Wall Street Ends Tumultuous Year Near Record Highs

OPINION:  This article contains commentary which may reflect the author’s opinion

Friday marked the second year since the global pandemic ended, with Wall Street closing near record highs in light trade.

In the past three years, every major U.S. stock index has reached their biggest three-year advance since 1999, and that includes the Dow Jones Industrial Average, S&P 500 and NASDAQ Composite.

Since the last trading day of 2020, the S&P 500 index has gained 27 percent. To date, it has seen 70 record-high closes, which is the second-highest number in the benchmark index’s history. With Refinitiv data going back to 1928, 1995 was the year in which the S&P 500 closed at the highest level in a single year with 77 record closes.

Over the course of the year, the Dow gained 18.73 percent and the Nasdaq gained 21.4 percent.

Despite tumultuous political and social climates, firms, consumers, and the economy as a whole flourished in 2021 as they navigated their way through a constantly shifting landscape that included the riots at the Capitol on Jan. 6, a tumultuous shift in power. There were several more factors, such as the “meme stock” phenomenon, new variations of COVID-19, a shortage of labor, fiscal and monetary stimulus, hampered supply chains, and a booming demand, which led to price spikes.

“What stands out to us this year among all the negatives, is the resiliency of Corporate America,” said Ryan Detrick, chief market strategist at LPL Financial in Charlotte, North Carolina. “In a sea of uncertainty and higher prices, you have to be extremely impressed by how agile and adaptive Corporate America was to sport 45 percent earnings growth in a very difficult year.”

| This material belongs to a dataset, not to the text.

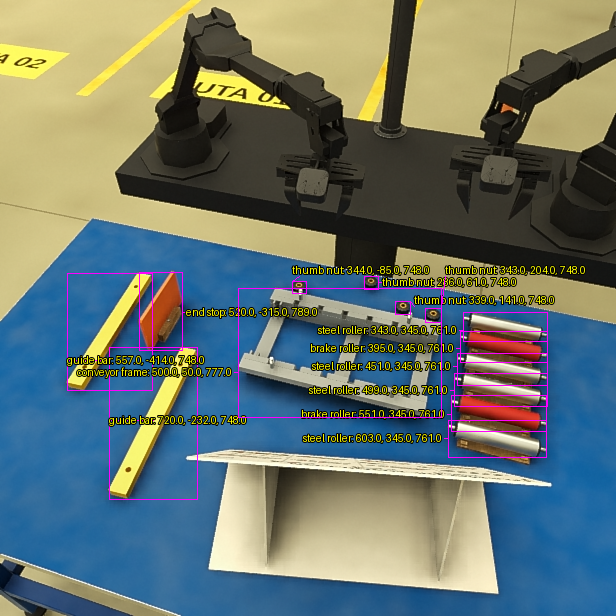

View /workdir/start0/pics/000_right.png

Despite those results, analysts predicted that S&P 500 companies would deliver earnings growth of 52.8%, 96.3 percent and 42.6 percent, respectively, in the first three quarters of the year, according to Refinitiv, stating that they forecast earnings growth of 22.3 percent for the fourth quarter of this year, which represents an extremely strong growth figure.

As the economy continues to recover and demand surges, the energy, real estate, and microchip industries were some of the best performers in 2021, with growth stocks’ 31 percent gain more than doubling that of value stocks’ 22 percent gain.

As the economy slowly reopened and vaccines were released, marketers’ leaders in the global technology sector and tech-oriented megacap stocks, which had outperformed the broader market in the first year of the global health crisis, fell off the market.

A group of 10 similar stocks, the NYSE FANG+ index, has gained nearly 20 percent so far this year. Alphabet, which owns Google, enjoyed its best year since 2009, posting the biggest annual advance of the NYSE FANG+ components.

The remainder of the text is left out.